What these researchers call “primary water” or “deep seated water” is classified by the National Ground Water Association (NGWA) simply as a form of “groundwater,” since it is in the ground. But whatever it is called, these newly tapped flows have not been part of the hydrologic cycle for at least the last century. This is shown on testing by the lack of the environmental contaminants found in the hydrologic water cycle. From the time when atomic testing began in the Pacific, hydrologic water has contained traces of tritium, a radioactive isotope of hydrogen used as a fuel in thermonuclear bombs. Primary water shoots up tritium-free —clean, fresh and usually drinkable without filtration. 

The latest NGWA fact sheet explicitly confirms that water is a renewable resource. It states: 

  • About 90 percent of our freshwater supplies lie underground, but less than 27 percent of the water Americans use comes from underground sources, which illustrates the under-utilization of groundwater.

  • Groundwater is a significant water supply source — the amount of groundwater storage dwarfs our present surface water supply.

  • Hydrologists estimate, according to the National Geographic Society, U.S. groundwater reserves to be at least 33,000 trillion gallons — equal to the amount discharged into the Gulf of Mexico by the Mississippi River in the past 200 years.

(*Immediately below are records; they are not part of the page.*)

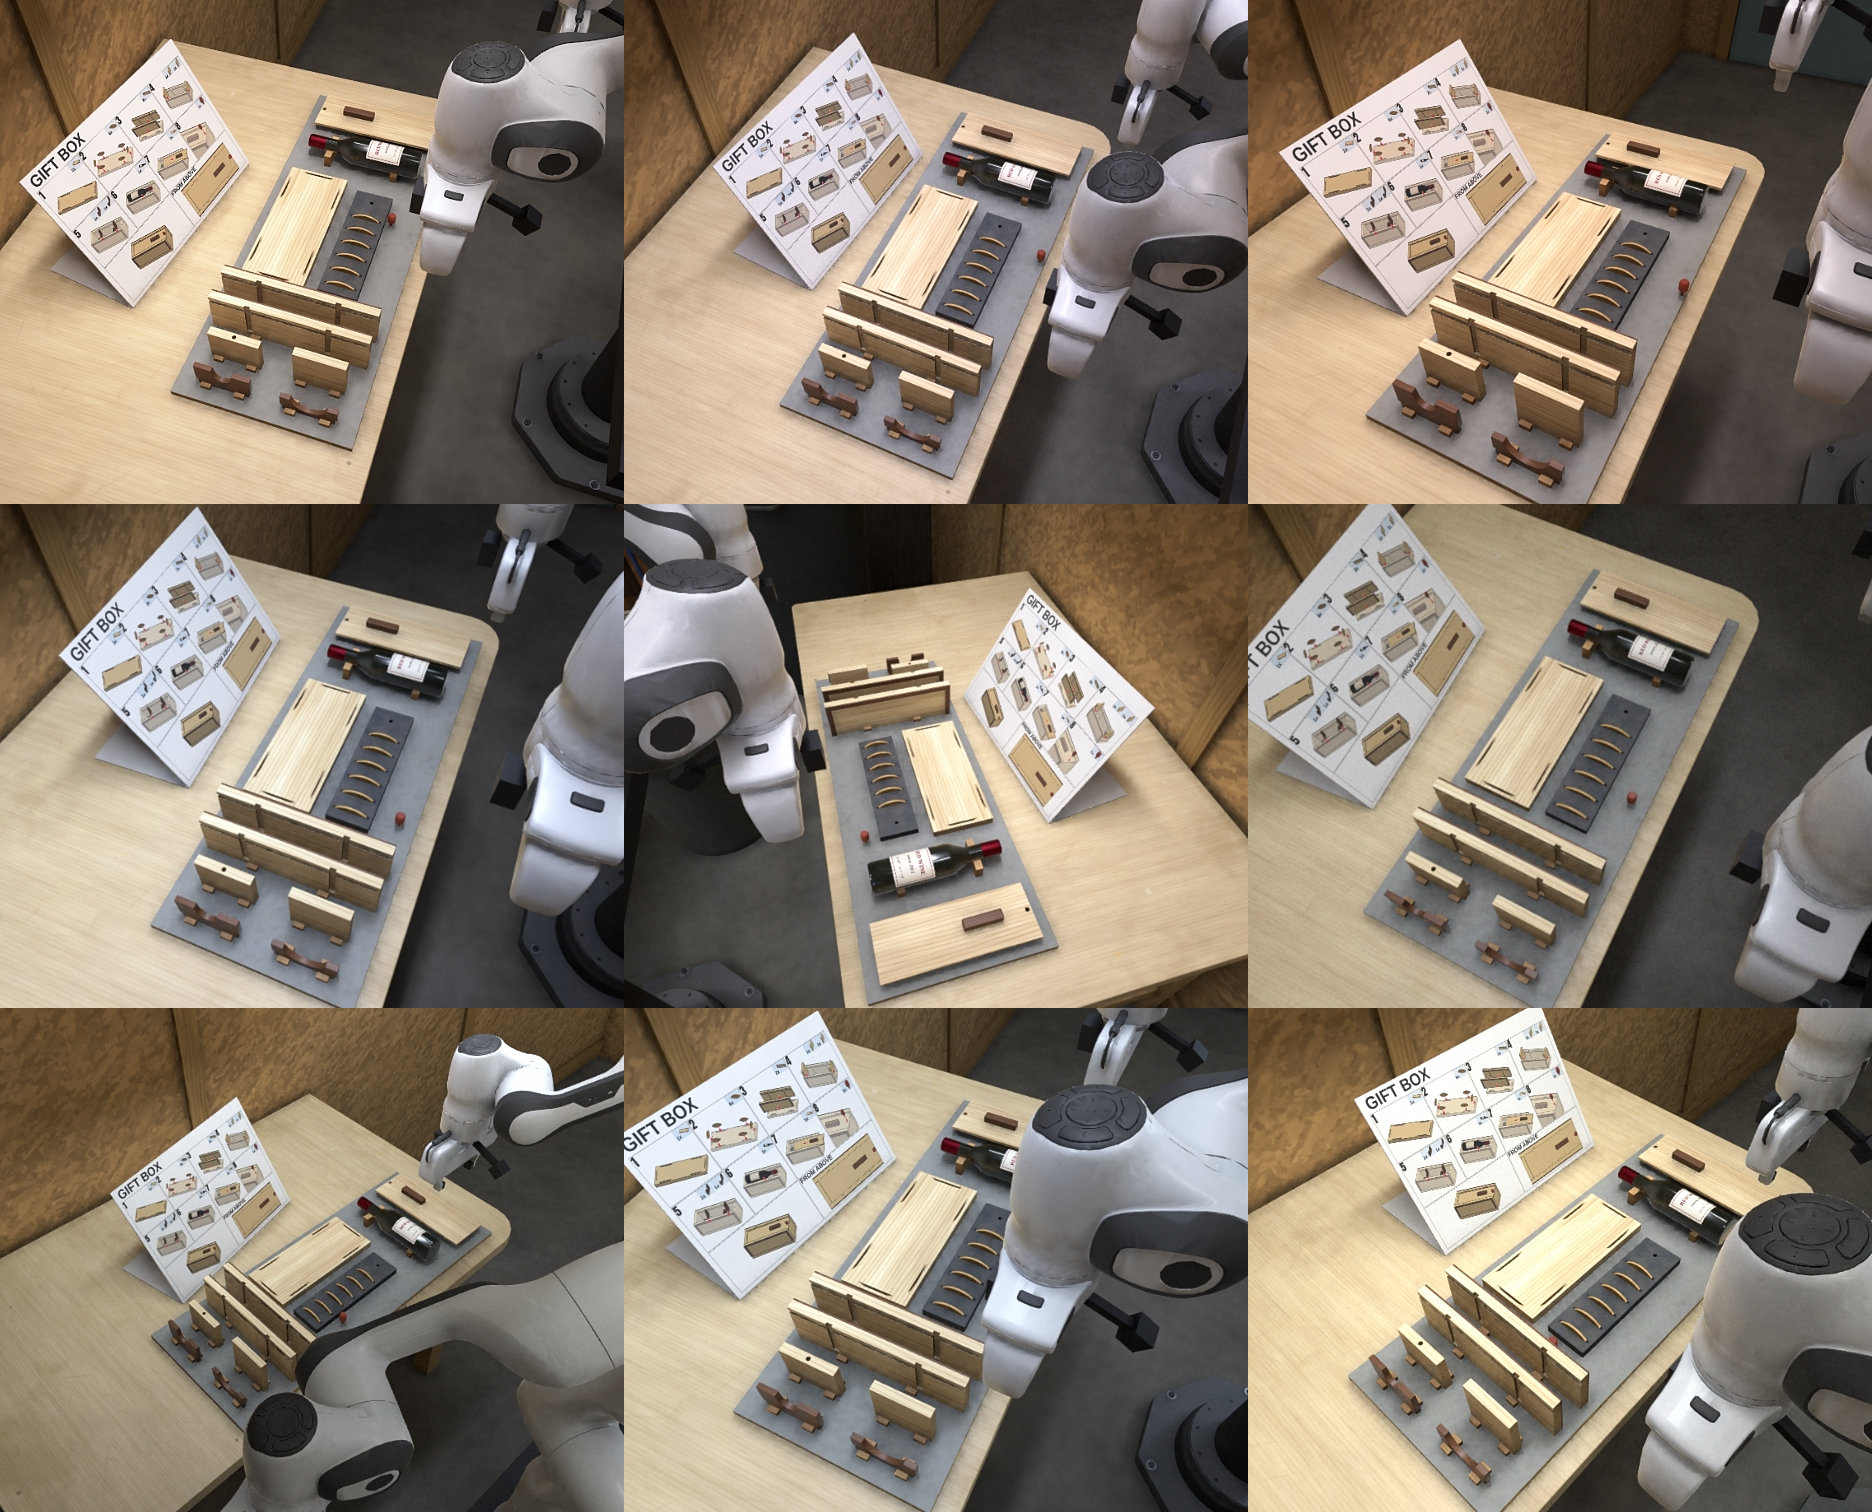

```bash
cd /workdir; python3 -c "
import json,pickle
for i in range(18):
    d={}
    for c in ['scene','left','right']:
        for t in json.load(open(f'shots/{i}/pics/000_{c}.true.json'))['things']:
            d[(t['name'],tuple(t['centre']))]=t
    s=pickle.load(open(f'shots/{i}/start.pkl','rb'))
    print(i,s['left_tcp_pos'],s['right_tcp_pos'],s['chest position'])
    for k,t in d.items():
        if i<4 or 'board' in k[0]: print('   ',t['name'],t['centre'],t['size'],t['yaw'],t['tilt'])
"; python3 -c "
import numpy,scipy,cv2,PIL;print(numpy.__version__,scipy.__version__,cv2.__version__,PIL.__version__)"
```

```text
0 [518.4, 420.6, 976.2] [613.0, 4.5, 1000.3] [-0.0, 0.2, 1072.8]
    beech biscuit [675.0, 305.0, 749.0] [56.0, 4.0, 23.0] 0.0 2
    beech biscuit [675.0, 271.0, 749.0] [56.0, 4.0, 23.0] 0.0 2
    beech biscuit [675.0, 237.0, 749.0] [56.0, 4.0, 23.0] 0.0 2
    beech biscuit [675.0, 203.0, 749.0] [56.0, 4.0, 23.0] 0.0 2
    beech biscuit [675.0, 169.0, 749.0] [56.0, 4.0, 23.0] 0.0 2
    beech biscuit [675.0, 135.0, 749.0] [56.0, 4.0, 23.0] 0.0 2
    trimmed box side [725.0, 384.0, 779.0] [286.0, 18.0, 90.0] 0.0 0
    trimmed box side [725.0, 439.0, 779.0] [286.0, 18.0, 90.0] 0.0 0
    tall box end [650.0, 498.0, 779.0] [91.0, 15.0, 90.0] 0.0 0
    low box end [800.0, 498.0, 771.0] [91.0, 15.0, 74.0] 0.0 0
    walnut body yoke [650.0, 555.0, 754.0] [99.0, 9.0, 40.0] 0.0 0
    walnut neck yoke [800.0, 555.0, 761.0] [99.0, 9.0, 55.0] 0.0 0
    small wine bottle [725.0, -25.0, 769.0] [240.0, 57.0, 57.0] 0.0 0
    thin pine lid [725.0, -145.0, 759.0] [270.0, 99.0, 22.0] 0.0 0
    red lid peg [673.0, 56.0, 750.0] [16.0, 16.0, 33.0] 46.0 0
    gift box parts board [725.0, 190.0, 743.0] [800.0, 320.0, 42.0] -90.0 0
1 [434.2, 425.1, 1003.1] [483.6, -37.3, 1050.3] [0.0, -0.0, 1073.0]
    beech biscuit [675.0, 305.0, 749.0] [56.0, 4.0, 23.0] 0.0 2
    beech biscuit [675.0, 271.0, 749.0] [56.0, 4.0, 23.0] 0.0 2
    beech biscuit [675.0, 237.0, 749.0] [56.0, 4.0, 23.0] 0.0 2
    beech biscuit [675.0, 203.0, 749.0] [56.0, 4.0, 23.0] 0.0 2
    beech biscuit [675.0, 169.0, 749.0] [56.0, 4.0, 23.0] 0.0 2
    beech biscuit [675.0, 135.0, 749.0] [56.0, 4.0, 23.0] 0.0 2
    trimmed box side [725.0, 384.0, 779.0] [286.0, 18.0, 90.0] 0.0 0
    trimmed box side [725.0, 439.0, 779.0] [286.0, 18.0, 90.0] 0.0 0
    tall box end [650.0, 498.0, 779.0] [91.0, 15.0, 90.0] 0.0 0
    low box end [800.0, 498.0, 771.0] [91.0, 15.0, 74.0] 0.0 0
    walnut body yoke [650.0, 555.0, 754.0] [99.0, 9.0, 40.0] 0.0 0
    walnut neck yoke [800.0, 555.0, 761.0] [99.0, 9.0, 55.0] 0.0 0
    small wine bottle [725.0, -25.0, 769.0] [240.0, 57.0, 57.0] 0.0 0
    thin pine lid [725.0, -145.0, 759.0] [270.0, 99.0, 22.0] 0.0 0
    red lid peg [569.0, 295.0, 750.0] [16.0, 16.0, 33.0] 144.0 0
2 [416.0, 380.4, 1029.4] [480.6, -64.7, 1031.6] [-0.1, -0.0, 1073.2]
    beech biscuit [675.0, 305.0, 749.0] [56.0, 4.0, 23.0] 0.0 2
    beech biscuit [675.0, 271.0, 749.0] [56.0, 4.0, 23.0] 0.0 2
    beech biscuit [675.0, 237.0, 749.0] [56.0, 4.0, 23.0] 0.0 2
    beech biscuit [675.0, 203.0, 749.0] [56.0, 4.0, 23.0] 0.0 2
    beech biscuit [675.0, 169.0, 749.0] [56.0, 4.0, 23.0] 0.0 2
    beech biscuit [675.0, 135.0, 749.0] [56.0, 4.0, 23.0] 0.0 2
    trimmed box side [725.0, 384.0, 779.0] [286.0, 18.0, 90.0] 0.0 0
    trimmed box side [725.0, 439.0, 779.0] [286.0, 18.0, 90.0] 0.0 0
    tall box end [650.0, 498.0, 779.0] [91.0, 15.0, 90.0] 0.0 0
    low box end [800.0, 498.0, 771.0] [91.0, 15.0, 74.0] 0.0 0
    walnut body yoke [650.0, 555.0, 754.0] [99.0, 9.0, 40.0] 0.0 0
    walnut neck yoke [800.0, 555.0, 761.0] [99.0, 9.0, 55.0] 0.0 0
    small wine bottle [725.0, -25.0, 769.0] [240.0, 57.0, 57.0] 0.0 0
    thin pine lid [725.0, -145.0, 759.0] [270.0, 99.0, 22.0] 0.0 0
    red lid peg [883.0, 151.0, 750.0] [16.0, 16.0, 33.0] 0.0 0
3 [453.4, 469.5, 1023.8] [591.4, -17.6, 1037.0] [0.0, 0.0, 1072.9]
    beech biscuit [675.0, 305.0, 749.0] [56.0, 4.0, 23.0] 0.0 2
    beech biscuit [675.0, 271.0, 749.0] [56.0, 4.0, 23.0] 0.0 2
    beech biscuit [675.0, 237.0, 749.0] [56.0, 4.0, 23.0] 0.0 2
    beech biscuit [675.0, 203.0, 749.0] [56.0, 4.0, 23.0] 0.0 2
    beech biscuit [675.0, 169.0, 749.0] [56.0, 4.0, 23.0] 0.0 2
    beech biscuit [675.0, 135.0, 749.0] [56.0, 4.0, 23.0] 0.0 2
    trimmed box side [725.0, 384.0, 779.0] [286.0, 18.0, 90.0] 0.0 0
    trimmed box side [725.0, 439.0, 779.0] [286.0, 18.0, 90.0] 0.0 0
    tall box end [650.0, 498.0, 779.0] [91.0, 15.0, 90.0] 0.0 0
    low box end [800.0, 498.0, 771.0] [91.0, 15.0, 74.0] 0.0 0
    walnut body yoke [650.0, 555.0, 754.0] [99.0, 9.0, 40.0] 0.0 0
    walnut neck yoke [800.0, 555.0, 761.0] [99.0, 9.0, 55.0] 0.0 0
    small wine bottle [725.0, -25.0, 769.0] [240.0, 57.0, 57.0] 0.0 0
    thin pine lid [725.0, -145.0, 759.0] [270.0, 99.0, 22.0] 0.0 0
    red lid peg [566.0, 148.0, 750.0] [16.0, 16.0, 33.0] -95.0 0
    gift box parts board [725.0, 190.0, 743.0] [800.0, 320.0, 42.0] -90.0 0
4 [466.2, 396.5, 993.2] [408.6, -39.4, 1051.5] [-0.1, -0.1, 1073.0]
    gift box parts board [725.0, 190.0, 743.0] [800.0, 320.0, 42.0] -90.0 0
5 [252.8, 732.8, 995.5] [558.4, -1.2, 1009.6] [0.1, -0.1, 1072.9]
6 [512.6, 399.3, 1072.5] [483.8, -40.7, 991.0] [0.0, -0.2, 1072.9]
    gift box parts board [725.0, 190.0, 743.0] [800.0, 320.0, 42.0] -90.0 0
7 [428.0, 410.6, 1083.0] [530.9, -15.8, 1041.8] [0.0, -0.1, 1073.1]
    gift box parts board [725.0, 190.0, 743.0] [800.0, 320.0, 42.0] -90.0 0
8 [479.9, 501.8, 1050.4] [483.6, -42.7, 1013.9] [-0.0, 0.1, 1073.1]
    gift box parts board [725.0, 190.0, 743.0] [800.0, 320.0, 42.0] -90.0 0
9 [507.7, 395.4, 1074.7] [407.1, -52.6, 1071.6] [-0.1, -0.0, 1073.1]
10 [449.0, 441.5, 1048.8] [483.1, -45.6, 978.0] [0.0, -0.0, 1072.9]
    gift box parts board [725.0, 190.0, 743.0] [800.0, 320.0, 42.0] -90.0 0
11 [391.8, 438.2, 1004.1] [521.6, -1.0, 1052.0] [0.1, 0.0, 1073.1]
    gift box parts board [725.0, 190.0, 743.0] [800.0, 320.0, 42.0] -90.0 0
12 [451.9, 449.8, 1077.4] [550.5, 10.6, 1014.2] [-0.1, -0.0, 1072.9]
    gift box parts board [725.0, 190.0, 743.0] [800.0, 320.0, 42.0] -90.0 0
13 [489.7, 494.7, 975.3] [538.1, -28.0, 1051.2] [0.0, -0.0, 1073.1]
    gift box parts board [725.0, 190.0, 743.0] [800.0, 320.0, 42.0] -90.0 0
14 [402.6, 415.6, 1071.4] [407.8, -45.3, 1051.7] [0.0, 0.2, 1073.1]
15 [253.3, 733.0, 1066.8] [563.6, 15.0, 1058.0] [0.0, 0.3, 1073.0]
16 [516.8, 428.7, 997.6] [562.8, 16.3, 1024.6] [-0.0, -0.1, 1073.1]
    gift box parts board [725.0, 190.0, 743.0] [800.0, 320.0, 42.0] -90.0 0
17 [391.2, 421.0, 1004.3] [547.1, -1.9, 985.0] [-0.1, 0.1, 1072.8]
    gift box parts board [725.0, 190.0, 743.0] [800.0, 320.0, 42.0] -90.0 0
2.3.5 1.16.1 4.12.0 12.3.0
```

  • At any given moment, groundwater is 20 to 30 times greater than the amount in all the lakes, streams, and rivers of the United States….

  • Groundwater is a renewable resource. [Emphasis added.]

Based on the NGWA’s figures, AquaterreX CEO James D’Arezzo, writing in July 2021, estimates that the Earth has enough water to supply consumption needs for 6,000 years at today’s rates of use.

Maximizing Public Funds While Avoiding Territorial Disputes

If primary water is ubiquitous and the techniques for locating it are available, why aren’t policymakers pursuing that alternative already? Burr says one major problem lies in regulation. Because all groundwater has been considered a derivative of rainfall, public policy has generally focused on restricting water usage or moving massive amounts of water from wet areas to dry areas, without considering deep drilling as an alternative. Water is considered a limited, non-renewable resource, so new wells are thought to infringe on the water rights of neighboring properties. But “primary water” can be tapped without causing subsidence  (the gradual caving or sinking of nearby land), showing that it is independent of the existing hydrologic cycle. 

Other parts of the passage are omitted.